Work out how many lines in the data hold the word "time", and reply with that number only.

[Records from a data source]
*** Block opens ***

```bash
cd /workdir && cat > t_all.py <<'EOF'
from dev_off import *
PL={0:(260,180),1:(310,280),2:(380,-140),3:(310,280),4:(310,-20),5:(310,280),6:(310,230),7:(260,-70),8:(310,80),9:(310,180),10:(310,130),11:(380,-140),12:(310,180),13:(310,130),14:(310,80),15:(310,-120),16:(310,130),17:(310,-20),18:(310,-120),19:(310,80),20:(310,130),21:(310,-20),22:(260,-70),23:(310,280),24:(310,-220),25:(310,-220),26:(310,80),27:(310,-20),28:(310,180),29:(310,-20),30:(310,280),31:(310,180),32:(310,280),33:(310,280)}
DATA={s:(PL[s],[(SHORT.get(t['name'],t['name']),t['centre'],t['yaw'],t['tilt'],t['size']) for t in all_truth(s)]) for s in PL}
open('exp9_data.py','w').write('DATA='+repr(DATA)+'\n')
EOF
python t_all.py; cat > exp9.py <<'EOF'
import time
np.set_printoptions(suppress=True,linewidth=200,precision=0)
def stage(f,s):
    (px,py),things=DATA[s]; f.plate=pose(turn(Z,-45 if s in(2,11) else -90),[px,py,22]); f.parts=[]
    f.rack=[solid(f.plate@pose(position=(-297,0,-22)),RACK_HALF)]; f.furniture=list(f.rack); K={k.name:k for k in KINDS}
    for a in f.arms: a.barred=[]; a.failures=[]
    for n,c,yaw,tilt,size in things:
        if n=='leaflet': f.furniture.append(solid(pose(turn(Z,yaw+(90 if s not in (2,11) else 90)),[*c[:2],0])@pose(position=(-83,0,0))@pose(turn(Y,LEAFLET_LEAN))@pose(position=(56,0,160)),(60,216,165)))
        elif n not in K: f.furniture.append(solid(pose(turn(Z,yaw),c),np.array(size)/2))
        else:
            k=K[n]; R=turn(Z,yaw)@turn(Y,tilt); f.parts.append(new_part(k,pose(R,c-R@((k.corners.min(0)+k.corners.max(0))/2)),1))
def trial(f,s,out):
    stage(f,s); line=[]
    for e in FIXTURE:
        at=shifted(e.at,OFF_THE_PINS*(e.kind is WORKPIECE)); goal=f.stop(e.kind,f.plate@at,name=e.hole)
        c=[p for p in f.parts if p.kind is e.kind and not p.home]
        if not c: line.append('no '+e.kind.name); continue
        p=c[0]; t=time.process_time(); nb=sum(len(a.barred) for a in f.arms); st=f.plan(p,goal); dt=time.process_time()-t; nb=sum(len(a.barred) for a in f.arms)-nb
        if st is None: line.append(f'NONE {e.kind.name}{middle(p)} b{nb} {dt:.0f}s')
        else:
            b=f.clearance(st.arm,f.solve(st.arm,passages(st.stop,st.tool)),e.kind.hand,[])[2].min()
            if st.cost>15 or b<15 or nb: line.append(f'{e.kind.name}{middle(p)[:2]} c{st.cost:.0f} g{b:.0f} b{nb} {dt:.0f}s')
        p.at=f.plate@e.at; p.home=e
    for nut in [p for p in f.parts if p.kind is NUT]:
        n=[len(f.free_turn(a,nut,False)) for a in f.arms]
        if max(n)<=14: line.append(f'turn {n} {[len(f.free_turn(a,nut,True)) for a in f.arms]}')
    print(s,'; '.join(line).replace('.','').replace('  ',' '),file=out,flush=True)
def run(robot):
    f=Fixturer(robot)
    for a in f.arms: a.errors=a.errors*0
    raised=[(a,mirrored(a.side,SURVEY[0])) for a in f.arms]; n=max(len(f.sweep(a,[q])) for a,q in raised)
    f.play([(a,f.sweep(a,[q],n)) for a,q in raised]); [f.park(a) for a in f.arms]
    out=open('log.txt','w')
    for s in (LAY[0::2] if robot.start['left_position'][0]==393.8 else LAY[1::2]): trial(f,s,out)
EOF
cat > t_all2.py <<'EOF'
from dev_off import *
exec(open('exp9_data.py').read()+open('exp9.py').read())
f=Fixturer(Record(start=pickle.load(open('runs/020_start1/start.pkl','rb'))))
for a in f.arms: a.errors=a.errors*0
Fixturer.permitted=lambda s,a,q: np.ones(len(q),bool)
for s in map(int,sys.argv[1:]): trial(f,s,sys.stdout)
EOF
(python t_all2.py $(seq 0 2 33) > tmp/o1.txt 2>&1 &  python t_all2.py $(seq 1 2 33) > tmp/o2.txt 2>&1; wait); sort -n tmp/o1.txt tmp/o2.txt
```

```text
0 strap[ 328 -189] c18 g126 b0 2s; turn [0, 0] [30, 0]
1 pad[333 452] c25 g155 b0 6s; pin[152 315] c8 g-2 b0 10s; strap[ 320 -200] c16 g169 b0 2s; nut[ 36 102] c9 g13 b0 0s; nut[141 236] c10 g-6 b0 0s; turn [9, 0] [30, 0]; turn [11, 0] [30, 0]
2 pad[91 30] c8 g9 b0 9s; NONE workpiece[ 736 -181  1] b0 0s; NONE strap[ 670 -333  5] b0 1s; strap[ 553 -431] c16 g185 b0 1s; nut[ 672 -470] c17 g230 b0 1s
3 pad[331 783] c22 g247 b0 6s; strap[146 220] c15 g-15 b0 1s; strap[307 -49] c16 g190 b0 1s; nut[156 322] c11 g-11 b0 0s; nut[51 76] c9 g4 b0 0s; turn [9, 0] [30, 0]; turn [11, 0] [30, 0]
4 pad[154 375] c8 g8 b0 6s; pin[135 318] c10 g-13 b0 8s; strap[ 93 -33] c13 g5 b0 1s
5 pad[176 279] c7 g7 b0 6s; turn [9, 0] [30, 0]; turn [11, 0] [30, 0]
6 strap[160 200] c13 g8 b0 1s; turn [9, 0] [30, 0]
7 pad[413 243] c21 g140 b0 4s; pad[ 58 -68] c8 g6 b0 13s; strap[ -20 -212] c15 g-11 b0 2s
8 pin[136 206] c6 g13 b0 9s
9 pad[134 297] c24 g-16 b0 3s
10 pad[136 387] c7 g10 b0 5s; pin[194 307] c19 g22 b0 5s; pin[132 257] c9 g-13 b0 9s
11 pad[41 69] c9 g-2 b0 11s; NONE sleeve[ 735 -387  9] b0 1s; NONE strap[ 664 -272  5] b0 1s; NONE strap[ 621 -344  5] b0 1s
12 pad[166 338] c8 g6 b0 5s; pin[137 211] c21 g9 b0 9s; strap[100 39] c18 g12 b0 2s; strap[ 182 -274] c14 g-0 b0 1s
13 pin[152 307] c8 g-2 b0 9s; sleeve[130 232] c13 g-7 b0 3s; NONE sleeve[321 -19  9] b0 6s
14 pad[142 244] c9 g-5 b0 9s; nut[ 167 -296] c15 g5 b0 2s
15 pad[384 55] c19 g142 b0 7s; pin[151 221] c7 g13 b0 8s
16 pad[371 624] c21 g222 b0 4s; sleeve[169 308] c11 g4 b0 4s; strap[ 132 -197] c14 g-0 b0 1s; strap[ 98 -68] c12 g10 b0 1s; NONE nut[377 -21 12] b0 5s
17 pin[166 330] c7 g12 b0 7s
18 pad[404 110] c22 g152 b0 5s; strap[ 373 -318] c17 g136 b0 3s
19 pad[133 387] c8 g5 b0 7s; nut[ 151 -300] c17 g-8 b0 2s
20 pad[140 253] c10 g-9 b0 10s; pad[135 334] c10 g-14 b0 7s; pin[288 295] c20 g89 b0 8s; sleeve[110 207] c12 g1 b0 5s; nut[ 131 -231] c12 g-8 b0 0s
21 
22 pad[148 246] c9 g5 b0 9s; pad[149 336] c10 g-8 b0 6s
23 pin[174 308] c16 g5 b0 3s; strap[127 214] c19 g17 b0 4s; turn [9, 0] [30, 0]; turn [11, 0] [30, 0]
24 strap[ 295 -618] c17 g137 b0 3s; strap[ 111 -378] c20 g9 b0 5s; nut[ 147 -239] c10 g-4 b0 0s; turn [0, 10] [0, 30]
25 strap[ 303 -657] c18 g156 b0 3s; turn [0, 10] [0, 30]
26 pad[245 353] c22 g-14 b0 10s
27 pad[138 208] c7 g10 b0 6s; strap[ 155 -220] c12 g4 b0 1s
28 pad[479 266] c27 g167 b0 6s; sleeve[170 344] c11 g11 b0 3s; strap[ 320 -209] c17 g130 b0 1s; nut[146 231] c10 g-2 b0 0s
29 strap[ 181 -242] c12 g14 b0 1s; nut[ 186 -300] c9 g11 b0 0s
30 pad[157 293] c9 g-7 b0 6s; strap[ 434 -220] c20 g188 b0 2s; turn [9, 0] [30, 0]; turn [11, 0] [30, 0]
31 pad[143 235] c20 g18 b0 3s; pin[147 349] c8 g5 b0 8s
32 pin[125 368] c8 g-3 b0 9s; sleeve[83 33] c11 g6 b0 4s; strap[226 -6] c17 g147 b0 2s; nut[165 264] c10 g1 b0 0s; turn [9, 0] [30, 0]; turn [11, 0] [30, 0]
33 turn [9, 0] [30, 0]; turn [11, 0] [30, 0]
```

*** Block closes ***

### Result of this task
2